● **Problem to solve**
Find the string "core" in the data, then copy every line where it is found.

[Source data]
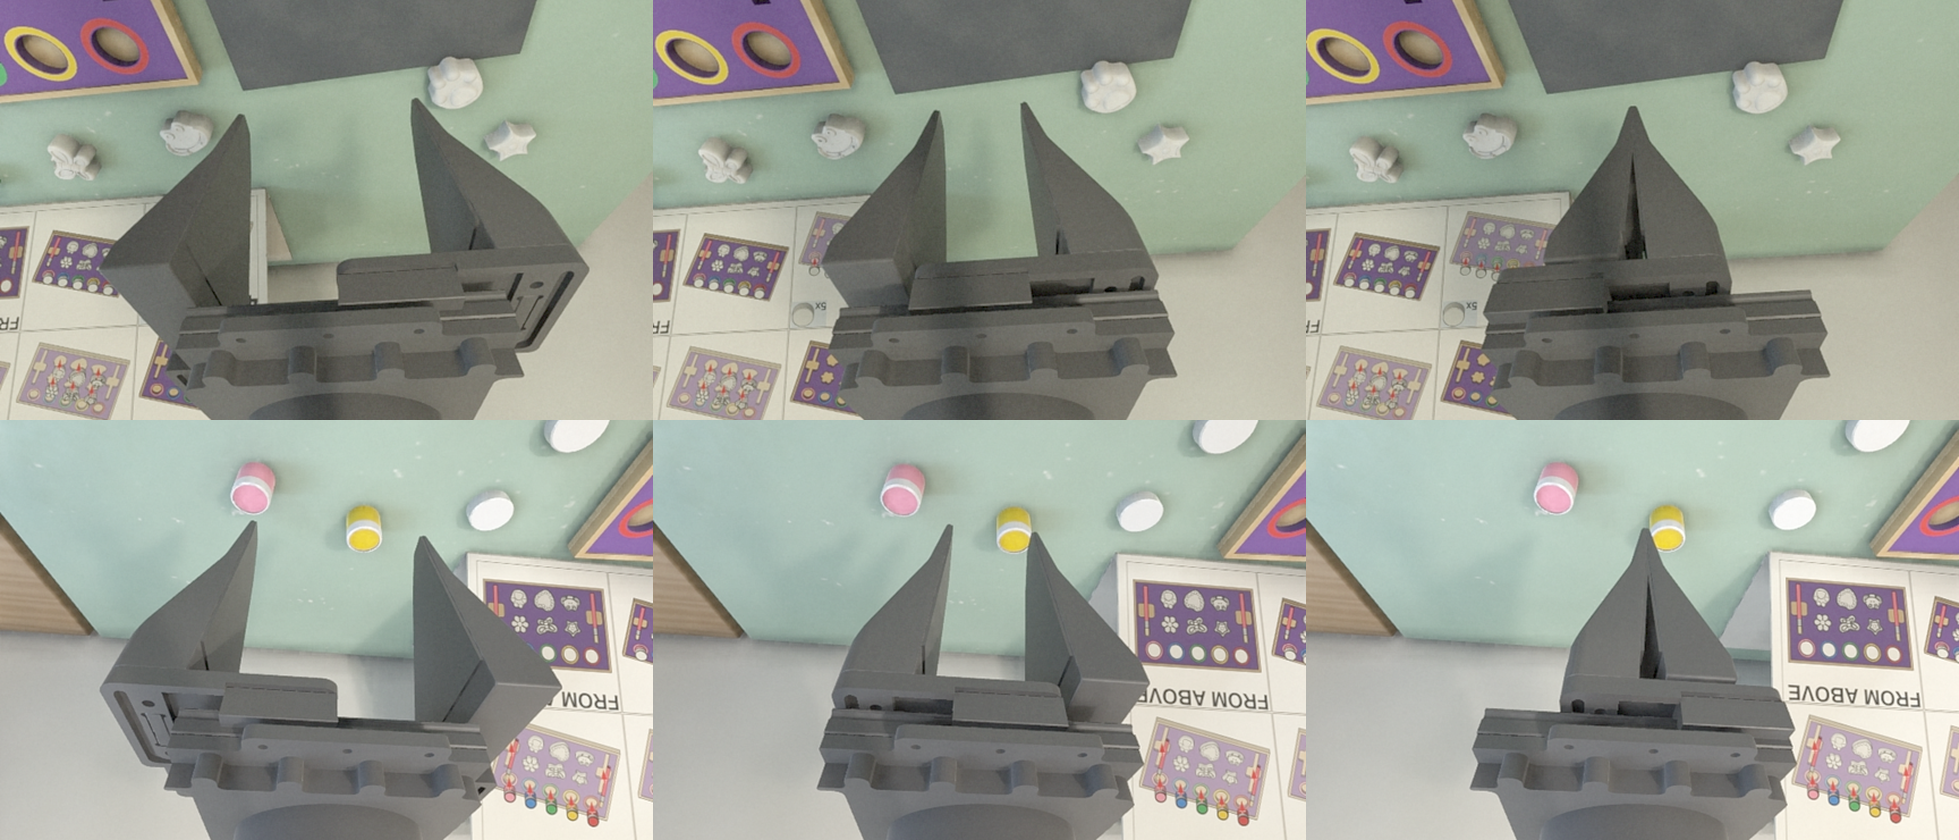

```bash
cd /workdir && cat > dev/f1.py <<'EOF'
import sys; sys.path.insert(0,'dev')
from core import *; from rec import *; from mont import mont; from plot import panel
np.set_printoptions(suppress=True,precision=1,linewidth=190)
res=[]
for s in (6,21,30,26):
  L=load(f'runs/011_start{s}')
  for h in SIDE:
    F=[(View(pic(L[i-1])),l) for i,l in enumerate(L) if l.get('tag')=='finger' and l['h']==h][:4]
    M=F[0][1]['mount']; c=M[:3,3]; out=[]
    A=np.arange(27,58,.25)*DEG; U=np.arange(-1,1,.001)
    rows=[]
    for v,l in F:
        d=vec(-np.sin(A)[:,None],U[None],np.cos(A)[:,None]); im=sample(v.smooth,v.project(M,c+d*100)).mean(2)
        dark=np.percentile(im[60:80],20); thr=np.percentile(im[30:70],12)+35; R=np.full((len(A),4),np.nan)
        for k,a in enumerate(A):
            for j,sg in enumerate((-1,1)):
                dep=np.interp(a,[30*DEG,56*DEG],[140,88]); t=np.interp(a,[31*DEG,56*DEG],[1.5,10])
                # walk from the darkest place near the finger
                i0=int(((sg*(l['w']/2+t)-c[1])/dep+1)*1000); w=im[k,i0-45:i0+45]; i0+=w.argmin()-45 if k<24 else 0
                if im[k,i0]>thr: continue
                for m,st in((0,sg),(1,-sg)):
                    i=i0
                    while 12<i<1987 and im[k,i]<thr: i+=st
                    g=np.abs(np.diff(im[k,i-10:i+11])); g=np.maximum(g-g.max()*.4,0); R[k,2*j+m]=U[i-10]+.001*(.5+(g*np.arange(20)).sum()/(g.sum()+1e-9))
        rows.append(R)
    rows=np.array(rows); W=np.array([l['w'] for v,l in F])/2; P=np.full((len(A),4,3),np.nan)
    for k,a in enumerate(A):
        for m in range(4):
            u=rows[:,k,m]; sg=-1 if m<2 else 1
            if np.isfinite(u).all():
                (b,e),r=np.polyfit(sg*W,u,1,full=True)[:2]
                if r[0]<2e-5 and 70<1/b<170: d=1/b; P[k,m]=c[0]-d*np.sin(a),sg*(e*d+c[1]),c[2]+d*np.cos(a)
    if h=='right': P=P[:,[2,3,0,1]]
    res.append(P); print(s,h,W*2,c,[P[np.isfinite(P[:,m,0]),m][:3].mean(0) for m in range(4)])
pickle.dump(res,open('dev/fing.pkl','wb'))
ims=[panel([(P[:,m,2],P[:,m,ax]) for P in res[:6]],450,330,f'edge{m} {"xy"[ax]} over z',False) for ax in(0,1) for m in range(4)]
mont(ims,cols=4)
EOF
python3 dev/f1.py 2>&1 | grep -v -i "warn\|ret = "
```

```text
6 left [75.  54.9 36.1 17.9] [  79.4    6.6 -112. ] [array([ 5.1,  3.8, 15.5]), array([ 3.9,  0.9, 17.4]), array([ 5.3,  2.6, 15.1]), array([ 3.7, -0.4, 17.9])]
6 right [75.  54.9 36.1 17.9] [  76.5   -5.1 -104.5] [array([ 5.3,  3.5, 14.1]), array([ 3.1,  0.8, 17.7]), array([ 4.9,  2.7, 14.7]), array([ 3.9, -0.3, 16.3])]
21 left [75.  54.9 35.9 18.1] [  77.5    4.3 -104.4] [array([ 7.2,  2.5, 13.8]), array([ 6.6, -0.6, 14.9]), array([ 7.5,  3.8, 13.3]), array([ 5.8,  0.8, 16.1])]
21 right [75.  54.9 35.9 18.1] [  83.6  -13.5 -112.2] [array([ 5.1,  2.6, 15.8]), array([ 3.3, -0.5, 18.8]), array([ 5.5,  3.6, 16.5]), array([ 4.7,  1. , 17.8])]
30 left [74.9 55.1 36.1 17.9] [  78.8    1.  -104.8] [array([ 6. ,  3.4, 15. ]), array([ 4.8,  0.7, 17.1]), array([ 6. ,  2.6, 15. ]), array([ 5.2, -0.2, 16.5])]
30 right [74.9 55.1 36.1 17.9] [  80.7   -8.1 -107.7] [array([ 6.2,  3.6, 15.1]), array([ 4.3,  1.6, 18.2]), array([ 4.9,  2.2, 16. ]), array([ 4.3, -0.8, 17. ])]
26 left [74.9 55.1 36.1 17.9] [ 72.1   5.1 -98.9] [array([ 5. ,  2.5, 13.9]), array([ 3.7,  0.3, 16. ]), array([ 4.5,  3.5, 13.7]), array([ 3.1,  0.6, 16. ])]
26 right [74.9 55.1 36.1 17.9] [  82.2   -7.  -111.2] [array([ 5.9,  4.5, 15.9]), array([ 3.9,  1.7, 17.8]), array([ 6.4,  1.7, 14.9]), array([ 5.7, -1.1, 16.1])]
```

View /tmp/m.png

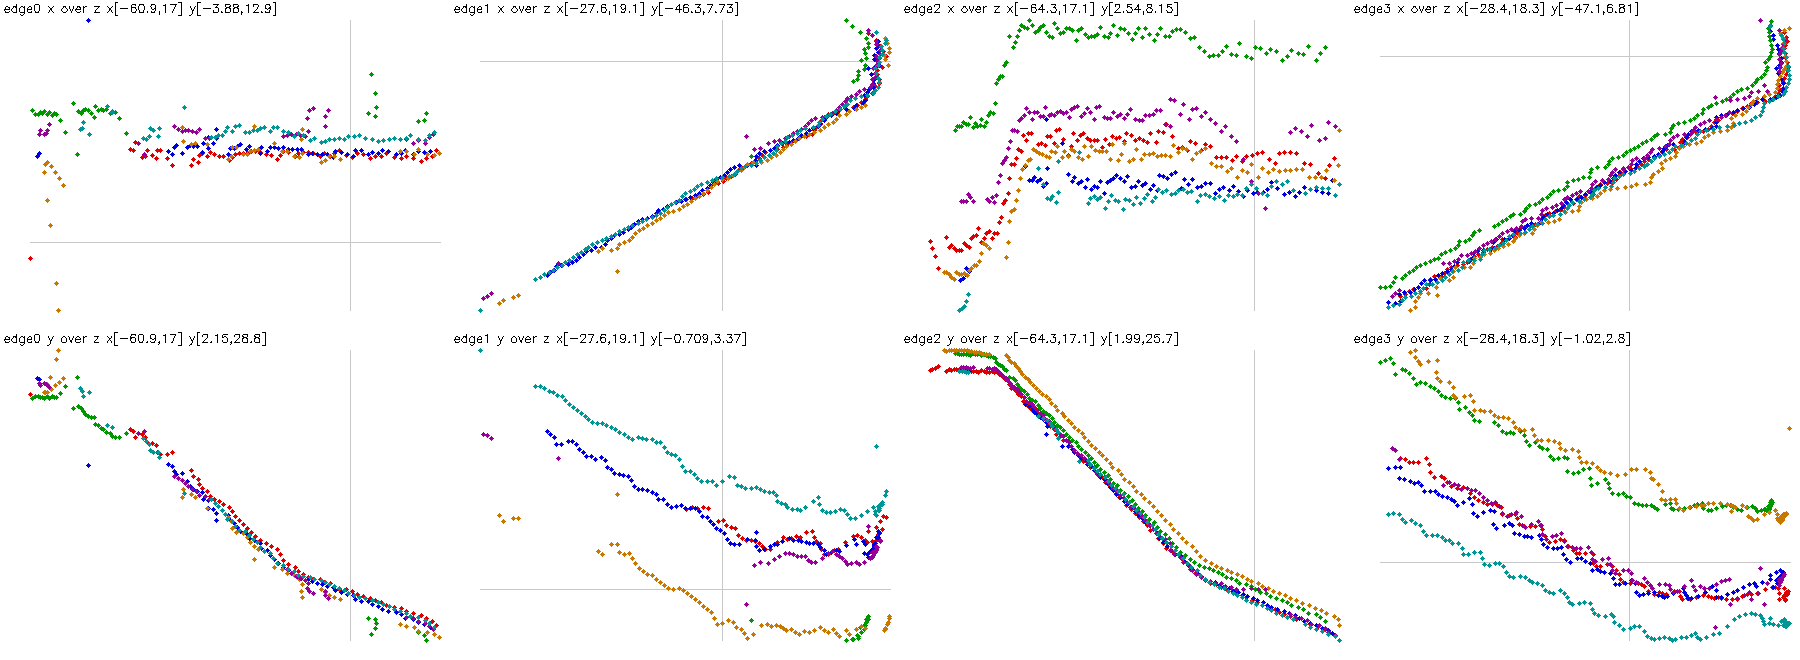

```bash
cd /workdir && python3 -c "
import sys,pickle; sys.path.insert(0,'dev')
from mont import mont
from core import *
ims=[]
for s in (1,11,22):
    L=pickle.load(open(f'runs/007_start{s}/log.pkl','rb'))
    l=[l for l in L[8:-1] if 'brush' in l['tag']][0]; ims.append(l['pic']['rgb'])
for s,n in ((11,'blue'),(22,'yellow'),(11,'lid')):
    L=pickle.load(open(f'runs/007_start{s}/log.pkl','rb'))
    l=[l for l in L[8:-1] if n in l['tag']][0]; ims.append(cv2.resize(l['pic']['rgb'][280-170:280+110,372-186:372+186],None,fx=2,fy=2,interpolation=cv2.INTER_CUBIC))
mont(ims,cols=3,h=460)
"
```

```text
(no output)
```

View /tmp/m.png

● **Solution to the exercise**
from core import *; from rec import *; from mont import mont; from plot import panel
from core import *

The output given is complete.